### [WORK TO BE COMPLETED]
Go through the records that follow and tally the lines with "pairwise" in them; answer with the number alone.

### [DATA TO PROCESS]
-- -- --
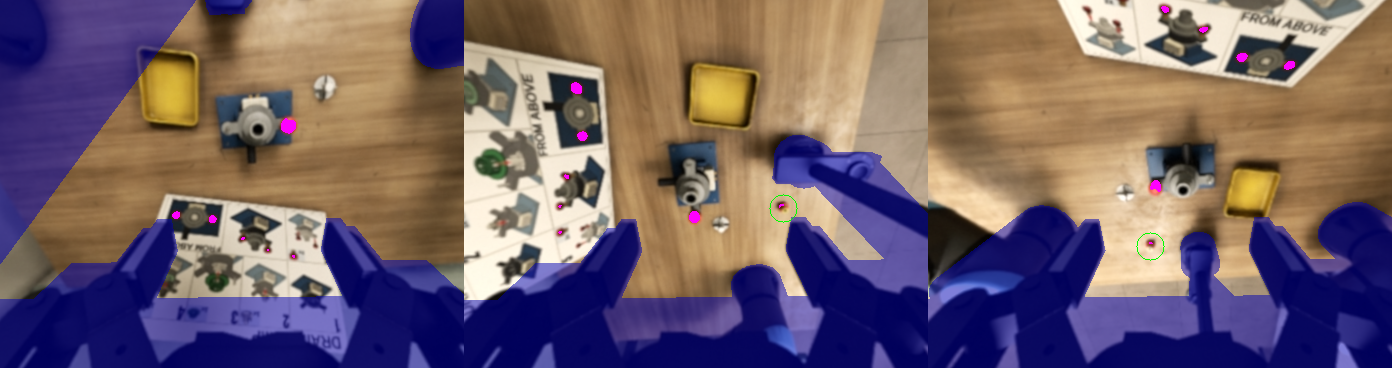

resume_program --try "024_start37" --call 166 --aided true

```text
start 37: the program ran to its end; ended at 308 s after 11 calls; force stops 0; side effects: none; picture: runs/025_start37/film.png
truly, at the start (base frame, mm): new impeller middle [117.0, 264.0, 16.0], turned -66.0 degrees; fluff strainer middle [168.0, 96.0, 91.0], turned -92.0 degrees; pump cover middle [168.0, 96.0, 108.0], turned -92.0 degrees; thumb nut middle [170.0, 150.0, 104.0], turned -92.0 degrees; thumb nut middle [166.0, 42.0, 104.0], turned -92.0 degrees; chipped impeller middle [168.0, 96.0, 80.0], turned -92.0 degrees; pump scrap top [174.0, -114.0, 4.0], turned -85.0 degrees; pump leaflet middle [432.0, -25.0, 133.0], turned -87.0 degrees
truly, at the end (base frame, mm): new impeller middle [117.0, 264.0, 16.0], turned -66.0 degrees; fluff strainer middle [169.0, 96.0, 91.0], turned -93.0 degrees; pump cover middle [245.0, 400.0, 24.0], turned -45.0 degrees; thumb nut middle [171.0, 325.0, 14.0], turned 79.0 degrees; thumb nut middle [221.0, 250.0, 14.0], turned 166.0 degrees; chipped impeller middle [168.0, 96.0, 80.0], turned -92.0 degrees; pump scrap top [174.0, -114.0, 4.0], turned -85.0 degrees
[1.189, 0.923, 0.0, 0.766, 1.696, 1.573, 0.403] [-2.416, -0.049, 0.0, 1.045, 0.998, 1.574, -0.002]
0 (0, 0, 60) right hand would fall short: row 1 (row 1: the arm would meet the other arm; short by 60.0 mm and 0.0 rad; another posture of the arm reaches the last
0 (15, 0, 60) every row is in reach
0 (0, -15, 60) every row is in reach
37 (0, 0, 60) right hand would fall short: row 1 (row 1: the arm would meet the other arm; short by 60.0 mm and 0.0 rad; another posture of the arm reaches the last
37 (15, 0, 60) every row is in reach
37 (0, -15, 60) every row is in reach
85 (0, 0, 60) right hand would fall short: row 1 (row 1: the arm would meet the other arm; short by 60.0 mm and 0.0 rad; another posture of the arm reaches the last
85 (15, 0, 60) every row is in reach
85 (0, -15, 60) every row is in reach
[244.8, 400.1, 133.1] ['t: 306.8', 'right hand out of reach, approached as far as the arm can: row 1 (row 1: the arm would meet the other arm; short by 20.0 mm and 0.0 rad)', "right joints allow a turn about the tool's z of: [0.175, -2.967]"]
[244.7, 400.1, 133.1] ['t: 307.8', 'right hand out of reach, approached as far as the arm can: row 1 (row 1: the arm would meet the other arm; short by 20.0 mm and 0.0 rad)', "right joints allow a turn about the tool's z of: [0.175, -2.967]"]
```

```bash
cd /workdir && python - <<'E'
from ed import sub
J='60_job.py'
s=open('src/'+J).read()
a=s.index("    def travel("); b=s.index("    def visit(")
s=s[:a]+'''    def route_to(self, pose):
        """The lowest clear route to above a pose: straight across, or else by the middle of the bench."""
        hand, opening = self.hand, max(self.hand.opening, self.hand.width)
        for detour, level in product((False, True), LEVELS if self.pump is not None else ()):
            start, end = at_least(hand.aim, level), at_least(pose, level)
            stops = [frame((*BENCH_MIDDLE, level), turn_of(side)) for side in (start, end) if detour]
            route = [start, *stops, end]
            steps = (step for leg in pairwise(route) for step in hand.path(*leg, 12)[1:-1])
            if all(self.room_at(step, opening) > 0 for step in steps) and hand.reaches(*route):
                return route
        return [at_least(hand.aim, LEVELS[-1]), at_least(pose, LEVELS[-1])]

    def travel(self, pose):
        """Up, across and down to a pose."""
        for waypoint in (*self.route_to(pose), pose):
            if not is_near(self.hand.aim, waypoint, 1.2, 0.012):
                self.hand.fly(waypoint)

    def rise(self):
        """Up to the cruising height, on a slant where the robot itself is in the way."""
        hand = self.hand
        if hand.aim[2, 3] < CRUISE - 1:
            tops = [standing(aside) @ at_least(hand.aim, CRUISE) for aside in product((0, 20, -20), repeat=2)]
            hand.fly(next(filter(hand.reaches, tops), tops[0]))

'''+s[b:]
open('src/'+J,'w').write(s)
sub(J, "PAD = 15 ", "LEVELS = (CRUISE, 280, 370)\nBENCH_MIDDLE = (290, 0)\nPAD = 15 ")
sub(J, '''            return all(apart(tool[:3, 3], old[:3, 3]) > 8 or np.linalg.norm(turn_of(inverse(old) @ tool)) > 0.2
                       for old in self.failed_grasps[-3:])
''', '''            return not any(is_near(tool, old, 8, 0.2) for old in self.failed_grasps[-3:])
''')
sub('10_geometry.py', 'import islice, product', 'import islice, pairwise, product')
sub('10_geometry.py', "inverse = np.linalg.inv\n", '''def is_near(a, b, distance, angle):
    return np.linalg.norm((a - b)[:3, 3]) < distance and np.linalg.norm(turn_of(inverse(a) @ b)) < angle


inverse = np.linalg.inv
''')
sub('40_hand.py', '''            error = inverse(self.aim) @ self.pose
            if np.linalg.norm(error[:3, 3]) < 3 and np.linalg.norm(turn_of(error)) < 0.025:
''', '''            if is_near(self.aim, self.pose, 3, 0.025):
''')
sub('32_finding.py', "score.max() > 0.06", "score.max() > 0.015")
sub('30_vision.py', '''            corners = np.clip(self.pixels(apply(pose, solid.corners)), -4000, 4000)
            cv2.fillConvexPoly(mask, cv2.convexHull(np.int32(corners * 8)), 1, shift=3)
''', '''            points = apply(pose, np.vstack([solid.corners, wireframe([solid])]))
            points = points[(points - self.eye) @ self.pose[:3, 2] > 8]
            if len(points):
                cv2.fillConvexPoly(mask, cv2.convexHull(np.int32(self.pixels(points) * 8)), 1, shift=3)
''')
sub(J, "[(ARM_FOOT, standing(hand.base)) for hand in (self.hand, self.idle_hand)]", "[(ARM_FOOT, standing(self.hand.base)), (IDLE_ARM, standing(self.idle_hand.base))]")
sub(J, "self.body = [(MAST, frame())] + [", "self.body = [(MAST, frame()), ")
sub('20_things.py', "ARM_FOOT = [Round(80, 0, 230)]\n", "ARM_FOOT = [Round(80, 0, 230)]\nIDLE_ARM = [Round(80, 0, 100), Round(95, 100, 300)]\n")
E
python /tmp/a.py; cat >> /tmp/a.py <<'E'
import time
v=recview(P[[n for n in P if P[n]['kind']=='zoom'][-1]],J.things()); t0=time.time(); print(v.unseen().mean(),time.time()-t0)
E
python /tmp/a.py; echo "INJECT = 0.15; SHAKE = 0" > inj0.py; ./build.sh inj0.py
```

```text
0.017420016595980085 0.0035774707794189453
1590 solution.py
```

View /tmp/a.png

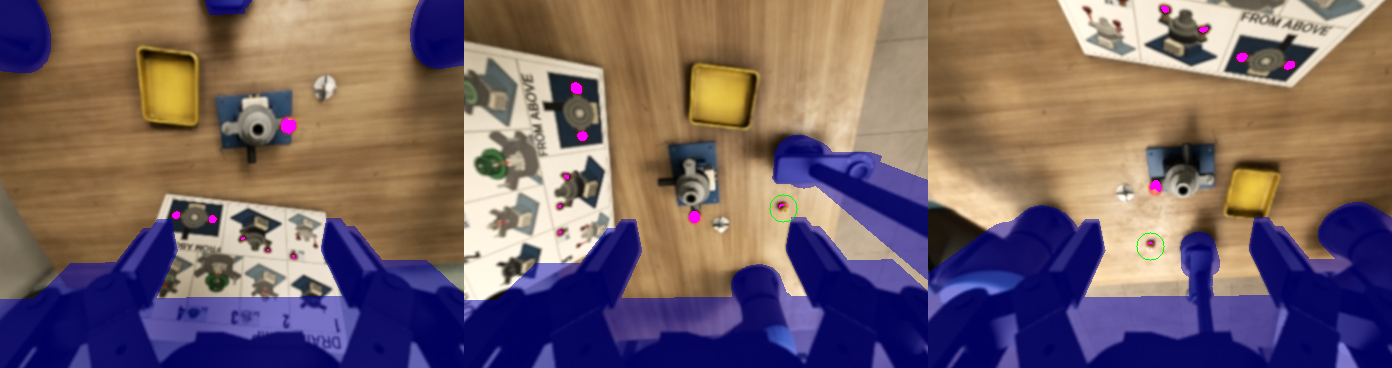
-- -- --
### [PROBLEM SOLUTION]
2